Beta-7 (for Sega ESPN NFL2k)

Project type:
Videogame promotion
In support of:
ESPN NFL Football 2K4 (Sega)
Agency:
Date:
March - September 2003
Description:
Beta-7 was an online persona created by Wieden Kennedy, Sega's marketing firm to promote ESPN NFL Football 2K4. The campaign was unusual, to say the least: In the campaign, a person known as Beta-7 began posting messages on gaming-oriented websites complaining about bad side effects he had received from serving as a beta-tester for the ESPN football game:

-Bruises and welts on and about my head, neck, torso, arms, and legs, as well as a debilitating sprain to my right ankle and cuts on my right forearm.

-Threat of further physical violence.

-Destruction of my personal property.

-Loss of my job and livelihood.

-Unpredictable, uncontrollable, violent outbursts that I have no memory of, which have made me a stranger to my friends and family.

The notoriety of Beta-7 grew among the gaming community, and he eventually acquired his own site, www.beta-7.com, where his alleged injuries were documented with reconstructed shredded documents said to be from the Sega dumpsters, phone call recordings, videos of other gamers blacking out while playing the game, and "ambush video" of Sega employees. Through all of this, Beta-7 insisted that the game was dangerous and that, in compensation for his injuries, he should receive some sort of cash settlement and Sega should be prevented from shipping the game. Eventually, a second site, www.gamerchuck.com appeared as either (a) the voice of another satisfied Sega beta tester who called Beta-7 a fraud, or (b) a shill for Sega. Or so went the mythology of the campaign, that is. The event created some serious buzz for the game, and won Wieden Kennedy a Clio.

Wieden Kennedy offered some impressive data on the campaign in this article in Electronic Gaming Business.

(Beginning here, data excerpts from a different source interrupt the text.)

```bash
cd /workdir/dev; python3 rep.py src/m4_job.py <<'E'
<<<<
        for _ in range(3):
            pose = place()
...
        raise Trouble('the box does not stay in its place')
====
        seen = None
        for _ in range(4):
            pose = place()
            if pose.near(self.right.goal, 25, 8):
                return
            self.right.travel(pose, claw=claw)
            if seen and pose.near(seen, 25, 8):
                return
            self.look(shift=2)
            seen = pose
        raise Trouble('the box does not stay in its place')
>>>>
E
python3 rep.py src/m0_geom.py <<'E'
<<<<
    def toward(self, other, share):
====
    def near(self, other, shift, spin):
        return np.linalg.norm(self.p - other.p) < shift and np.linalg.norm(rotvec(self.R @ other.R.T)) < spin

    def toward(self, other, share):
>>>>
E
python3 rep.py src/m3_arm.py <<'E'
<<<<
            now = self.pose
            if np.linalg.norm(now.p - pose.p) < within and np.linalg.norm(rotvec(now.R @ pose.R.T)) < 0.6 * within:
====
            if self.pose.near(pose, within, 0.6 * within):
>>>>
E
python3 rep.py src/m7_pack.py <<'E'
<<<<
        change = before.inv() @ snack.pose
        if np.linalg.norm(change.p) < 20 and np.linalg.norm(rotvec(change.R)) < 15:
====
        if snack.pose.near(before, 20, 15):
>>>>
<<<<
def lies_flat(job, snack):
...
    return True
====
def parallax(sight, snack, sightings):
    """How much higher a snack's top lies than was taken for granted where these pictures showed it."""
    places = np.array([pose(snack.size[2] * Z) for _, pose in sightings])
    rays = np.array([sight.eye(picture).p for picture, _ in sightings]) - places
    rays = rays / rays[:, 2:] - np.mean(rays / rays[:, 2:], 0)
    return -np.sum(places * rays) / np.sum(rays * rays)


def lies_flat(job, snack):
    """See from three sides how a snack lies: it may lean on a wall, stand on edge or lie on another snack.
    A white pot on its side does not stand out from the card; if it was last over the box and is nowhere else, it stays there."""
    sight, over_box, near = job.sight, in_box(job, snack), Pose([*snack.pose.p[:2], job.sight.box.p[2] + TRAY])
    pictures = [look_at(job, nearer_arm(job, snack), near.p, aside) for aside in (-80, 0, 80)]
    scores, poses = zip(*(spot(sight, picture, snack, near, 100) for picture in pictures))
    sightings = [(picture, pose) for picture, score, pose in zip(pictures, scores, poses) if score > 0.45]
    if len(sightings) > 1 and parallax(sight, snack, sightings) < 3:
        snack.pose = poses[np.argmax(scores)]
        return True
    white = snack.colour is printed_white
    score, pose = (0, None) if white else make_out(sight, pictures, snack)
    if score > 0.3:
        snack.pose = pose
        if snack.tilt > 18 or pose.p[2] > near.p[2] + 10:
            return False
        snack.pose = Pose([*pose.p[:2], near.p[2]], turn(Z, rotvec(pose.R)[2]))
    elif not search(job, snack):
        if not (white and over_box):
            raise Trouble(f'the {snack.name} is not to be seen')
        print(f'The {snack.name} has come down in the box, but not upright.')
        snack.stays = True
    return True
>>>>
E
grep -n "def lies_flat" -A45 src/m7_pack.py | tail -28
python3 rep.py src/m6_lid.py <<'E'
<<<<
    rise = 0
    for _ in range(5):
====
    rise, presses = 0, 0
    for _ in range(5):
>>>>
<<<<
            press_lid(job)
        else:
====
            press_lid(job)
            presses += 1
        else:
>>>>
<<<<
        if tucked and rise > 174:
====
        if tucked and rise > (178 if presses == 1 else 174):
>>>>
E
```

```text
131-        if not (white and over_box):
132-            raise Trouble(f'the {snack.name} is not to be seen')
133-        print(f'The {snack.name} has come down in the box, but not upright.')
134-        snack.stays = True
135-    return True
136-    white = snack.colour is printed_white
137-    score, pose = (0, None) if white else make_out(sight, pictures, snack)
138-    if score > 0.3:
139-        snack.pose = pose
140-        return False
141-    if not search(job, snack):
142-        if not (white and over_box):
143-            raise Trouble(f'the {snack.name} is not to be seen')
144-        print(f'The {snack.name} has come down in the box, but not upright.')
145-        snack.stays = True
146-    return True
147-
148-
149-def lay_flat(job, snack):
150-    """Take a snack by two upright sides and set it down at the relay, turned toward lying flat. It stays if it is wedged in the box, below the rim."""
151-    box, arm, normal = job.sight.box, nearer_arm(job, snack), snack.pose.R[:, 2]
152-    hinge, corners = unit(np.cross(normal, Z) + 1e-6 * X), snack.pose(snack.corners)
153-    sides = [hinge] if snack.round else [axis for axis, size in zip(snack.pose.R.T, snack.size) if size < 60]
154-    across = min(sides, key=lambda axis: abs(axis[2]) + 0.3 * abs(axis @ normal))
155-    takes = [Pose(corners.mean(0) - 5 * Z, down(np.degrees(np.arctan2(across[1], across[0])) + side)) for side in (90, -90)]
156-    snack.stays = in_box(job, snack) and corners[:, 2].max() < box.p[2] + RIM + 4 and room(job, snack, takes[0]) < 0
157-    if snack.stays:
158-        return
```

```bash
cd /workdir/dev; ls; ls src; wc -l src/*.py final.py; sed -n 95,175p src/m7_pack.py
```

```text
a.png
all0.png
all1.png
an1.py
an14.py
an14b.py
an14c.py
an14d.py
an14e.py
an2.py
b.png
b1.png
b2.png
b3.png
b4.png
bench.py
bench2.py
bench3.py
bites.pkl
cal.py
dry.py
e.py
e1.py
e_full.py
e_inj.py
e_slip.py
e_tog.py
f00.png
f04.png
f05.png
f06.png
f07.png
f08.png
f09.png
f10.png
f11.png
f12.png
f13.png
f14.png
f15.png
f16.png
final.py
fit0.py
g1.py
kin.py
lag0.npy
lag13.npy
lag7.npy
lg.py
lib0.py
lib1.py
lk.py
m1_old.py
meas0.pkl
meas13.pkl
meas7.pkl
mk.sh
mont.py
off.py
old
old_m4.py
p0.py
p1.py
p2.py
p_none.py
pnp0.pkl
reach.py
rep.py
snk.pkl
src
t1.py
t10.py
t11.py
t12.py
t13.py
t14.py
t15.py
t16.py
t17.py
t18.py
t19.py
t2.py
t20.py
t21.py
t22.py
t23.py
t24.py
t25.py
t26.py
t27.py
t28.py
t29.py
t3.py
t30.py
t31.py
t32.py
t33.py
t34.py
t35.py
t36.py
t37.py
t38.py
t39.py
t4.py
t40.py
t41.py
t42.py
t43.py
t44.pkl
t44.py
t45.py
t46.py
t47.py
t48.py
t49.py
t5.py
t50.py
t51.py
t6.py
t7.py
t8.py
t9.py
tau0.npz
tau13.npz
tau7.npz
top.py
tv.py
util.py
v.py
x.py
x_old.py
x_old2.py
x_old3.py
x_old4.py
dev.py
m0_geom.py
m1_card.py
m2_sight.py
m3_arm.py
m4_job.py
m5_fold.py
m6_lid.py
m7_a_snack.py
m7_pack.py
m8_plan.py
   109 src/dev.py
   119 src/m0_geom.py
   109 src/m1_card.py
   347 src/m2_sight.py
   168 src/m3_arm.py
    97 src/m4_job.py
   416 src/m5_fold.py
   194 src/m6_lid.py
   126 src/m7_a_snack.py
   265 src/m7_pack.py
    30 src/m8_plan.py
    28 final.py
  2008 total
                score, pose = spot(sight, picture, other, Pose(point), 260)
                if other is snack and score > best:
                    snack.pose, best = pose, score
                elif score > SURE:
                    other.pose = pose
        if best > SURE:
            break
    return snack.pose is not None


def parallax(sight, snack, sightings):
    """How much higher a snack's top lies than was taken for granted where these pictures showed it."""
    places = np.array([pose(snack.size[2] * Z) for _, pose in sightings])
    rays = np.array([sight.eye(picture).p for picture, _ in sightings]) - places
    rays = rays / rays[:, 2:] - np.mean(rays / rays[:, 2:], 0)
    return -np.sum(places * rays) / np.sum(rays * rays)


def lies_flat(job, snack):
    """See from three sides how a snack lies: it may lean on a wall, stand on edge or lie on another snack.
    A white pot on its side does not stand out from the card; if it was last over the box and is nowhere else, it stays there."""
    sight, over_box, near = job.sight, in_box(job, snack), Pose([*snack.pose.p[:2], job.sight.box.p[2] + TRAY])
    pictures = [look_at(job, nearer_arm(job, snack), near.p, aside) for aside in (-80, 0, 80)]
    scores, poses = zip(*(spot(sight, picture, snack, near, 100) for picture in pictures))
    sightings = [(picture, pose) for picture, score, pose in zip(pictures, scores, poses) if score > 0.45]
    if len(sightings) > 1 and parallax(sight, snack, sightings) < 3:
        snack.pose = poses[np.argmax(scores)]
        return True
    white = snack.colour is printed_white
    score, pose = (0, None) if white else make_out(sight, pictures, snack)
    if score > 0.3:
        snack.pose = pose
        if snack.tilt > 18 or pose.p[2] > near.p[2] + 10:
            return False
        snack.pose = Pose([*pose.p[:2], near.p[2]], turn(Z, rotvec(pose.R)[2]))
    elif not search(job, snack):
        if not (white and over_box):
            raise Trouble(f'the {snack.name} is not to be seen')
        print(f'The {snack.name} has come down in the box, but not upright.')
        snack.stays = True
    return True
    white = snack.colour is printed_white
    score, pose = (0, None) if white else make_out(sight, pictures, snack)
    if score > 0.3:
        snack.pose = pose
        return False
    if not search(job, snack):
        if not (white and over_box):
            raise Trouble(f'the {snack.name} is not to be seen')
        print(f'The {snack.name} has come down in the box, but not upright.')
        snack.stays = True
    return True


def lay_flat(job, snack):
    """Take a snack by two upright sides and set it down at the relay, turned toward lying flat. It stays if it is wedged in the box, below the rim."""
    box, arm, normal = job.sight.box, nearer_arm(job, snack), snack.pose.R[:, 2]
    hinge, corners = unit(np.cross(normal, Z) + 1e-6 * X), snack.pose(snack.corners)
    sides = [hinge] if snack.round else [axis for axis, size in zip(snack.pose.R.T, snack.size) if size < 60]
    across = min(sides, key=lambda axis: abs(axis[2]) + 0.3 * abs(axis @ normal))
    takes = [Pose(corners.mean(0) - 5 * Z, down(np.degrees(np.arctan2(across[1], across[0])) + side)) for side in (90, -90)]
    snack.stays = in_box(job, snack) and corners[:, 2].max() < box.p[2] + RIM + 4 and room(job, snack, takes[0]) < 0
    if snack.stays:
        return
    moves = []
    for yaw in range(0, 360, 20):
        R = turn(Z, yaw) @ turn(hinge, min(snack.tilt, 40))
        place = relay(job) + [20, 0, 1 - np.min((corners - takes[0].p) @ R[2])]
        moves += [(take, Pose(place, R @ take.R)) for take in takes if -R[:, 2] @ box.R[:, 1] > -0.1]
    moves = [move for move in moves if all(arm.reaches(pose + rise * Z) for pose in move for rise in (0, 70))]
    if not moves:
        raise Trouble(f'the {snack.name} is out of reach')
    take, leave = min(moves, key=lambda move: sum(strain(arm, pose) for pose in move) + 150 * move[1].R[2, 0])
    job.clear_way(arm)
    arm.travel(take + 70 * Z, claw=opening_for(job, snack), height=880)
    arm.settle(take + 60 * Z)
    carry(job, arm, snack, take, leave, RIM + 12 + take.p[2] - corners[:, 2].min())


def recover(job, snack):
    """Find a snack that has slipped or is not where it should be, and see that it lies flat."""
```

While the sites attracted about 70,000 unique visitors -- good but not great numbers -- there were over four million downloads of videos and voice messages from the sites. The vast majority of these downloads were not from site visitors, but rather from e-mail messages between gamers, passing the downloads' links from one to another. This suggests that there is real power to these kinds of immersive techniques, but that it's important to look beyond simple web site metrics to properly understand and appreciate this power.